Section 3 defines phrases used elsewhere in the bill. "Domestic Industry" includes all establishments located in the United States which produce articles which are "like or directly competitive with" imported articles specified in petitions for relief. Where only a portion of an enterprise's establishments produce the article(s) in question, only the establishments which comprise that portion will be termed "industry" for impairment analysis. Whether articles are "like or direotly competitive" will presumably be determined by analysis of such general economic concepts as interchangeability and cross-elasticity of demand.
Section 4 outlines the procedure for filing petitions for relief under the Orderly Marketing Act. It provides the President, Congress and private parties with the authority to initiate investigations by the Secretary of Commerce. The investigation is to determine whether the imports are a factor contributing to a condition of "economic impairment" in the relevant domestic industry. Among the standards examined to determine the existence of a condition of economic impairment would be the idleness of productive facilities, profit trends, and levels of employment. The imported articles will be conclusively deemed to be a factor contributing to a condition of economic impairment whenever:
(1) The ratio of imports to domestic production has increased by 50 per cent or more in the aggregate during the five calendar years immediately preceding the filing of the petition; and
(2) Imports for the immediately preceding calendar year equaled or exceeded 15 per cent of domestic production for that year. The Secretary of Commerce must inform the President of his findings if he makes either an affirmative finding of economic impairment or if he would have done so but for the fact that the ratio of imports to domestic production was more than 10 per cent but less than 15 per cent in the year before the petition was filed.

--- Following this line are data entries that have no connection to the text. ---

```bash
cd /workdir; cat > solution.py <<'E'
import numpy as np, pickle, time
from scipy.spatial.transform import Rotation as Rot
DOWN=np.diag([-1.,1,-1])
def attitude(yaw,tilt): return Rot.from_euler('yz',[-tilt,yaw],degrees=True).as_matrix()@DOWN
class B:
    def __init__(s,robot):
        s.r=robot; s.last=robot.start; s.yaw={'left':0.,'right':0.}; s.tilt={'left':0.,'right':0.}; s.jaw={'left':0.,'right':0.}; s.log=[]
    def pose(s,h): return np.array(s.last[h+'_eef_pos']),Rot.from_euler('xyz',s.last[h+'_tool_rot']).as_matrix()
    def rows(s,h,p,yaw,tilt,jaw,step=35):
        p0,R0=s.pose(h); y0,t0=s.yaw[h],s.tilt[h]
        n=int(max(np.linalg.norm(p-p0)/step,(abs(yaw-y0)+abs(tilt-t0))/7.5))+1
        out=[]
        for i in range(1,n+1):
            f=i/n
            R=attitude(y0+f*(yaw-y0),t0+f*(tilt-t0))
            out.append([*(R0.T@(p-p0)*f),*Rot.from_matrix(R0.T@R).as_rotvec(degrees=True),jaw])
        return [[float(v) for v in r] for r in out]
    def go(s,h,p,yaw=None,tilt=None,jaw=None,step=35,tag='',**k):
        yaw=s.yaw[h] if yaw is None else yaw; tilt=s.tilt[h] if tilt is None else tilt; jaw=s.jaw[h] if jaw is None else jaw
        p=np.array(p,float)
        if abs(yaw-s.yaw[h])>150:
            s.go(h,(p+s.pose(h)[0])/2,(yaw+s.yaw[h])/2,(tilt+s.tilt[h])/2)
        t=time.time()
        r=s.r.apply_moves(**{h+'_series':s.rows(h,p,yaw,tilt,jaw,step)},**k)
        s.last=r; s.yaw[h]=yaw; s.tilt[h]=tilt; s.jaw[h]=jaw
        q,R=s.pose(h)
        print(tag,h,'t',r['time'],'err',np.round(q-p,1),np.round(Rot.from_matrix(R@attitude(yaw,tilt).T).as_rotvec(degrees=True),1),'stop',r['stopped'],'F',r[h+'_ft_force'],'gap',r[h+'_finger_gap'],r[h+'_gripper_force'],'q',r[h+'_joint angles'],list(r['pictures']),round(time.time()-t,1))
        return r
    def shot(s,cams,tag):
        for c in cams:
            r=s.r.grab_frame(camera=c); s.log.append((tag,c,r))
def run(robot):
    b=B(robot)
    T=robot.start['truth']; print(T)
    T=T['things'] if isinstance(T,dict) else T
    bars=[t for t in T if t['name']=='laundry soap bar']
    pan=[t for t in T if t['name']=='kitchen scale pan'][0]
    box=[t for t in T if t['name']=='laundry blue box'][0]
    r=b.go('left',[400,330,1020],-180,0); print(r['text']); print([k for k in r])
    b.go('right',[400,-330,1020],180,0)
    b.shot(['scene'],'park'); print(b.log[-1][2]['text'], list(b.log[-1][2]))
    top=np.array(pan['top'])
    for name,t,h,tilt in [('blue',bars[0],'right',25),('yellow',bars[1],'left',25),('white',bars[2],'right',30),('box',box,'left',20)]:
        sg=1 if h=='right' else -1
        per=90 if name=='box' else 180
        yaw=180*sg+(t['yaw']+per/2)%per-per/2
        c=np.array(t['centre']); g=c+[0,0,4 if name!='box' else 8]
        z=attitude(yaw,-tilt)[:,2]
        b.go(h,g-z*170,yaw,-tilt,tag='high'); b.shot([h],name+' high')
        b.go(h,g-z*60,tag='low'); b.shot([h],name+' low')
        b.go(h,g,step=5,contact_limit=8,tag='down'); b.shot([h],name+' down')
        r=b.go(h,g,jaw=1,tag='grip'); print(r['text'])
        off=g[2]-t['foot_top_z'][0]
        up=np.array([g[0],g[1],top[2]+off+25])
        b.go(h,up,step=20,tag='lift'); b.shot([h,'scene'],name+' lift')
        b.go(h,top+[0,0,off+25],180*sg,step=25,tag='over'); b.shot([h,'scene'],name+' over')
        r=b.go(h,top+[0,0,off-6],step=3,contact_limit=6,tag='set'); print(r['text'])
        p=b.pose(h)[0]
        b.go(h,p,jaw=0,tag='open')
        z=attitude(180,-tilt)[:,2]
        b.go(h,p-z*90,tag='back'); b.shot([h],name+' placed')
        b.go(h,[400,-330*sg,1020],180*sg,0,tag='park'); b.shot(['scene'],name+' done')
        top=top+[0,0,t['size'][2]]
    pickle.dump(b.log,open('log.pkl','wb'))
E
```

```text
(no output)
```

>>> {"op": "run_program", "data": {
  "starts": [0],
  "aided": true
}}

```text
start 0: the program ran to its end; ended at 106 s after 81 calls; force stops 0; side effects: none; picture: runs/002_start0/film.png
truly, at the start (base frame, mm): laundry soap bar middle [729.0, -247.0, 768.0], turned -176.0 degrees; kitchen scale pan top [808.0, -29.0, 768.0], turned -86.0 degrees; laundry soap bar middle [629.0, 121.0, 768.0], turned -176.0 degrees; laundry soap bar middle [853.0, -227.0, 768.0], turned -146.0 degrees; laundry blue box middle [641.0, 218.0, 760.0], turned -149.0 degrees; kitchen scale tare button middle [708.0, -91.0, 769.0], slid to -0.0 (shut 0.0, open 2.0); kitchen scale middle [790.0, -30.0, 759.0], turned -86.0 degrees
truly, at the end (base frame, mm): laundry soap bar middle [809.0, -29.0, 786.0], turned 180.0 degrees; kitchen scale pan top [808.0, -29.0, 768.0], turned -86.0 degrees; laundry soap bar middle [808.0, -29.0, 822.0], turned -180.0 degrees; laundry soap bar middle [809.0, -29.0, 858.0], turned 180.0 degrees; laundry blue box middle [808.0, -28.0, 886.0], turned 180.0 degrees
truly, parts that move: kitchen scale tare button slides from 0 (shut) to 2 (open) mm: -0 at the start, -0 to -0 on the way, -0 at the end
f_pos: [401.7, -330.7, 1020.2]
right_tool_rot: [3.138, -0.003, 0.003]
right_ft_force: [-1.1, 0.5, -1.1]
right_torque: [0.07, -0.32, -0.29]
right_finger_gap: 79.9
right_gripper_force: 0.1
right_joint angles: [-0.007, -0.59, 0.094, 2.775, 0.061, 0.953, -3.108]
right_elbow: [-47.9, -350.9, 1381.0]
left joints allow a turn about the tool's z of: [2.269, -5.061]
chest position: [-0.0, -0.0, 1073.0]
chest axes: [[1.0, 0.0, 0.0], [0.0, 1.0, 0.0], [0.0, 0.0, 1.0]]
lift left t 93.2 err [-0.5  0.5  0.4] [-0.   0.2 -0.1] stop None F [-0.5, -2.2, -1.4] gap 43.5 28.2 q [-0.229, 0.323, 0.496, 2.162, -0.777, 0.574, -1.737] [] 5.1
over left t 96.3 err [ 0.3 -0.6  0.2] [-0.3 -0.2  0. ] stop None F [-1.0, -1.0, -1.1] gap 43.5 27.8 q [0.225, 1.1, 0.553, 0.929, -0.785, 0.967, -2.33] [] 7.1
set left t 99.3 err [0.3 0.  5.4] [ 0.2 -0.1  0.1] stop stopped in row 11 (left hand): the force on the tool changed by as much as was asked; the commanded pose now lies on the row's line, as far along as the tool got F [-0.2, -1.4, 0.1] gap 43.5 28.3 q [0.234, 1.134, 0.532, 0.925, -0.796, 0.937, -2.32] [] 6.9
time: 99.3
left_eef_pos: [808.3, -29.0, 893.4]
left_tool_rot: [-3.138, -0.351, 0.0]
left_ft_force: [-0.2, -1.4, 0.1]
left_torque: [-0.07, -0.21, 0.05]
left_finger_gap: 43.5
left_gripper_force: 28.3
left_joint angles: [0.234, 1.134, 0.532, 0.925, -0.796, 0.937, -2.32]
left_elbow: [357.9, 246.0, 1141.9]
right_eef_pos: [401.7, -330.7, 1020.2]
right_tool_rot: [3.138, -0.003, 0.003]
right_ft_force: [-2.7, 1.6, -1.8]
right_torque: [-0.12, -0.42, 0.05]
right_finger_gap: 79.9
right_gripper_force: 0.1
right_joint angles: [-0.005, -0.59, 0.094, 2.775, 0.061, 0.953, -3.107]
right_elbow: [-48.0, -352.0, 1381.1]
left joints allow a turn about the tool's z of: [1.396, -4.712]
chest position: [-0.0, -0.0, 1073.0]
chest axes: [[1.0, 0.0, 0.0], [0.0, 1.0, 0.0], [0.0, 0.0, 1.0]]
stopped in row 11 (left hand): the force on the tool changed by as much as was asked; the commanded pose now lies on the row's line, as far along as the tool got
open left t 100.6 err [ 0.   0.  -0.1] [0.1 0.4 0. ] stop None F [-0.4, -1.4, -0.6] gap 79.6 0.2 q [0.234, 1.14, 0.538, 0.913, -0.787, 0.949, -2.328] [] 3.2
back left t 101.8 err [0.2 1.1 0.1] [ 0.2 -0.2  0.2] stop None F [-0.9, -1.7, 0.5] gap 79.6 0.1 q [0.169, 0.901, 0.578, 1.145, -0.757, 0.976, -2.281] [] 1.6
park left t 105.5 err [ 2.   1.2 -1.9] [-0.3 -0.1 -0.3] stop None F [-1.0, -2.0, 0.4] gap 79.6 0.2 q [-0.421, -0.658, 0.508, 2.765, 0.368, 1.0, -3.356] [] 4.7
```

Section 5 provides for the mandatory imposition of orderly marketing limitations in the event of an affirmative finding by the Secretary. It authorizes a Presidential proclamation which would establish annual quotas based upon the larger of either (1) 15 per cent of domestic production for each preceding calendar year, or (2) the average of the annual imports for each of the five immediately preceding calendar years. A quota level adopted under the second alternative would be annually adjusted to reflect changes in the level of domestic production in the preceding year as compared with the average of the second and third preceding years. Also, where domestic production in the preceding calendar year has increased, a quota level adopted under either of the alternatives would be adjusted upward to the extent of 1 per cent of such domestic production.
Section 6 authorizes the President to negotiate international import agreements as an alternative to imposing quotas.
Section 7 creates a mechanism for allocation of U.S. import quotas among the supplying countries. The allocation would be based upon historic practice, subject to consideration of pertinent special factors which have affected or may affect the trade in such articles.
Section 8 authorizes the President to provide additional relief to injured firms and workers through adjustment assistance under the Trade Expansion Act of 1962.
Section 9 authorizes the President in his discretion to take any of the substantive actions specified in the bill upon notification by the Secretary that an industry is otherwise qualified for relief but for the fact that imports are more than 10 percent but less than 15 per cent of the domestic production.
Section 10 provides for a re-evaluation by the President three years after relief had first been granted. The President has discretionary authority to terminate relief at this time; in no case may a proclamation or adjustment assistance remain in effect for a period of longer than ten years.
Section 11 insures that the bill will not disturb quotas established pursuant to other federal laws.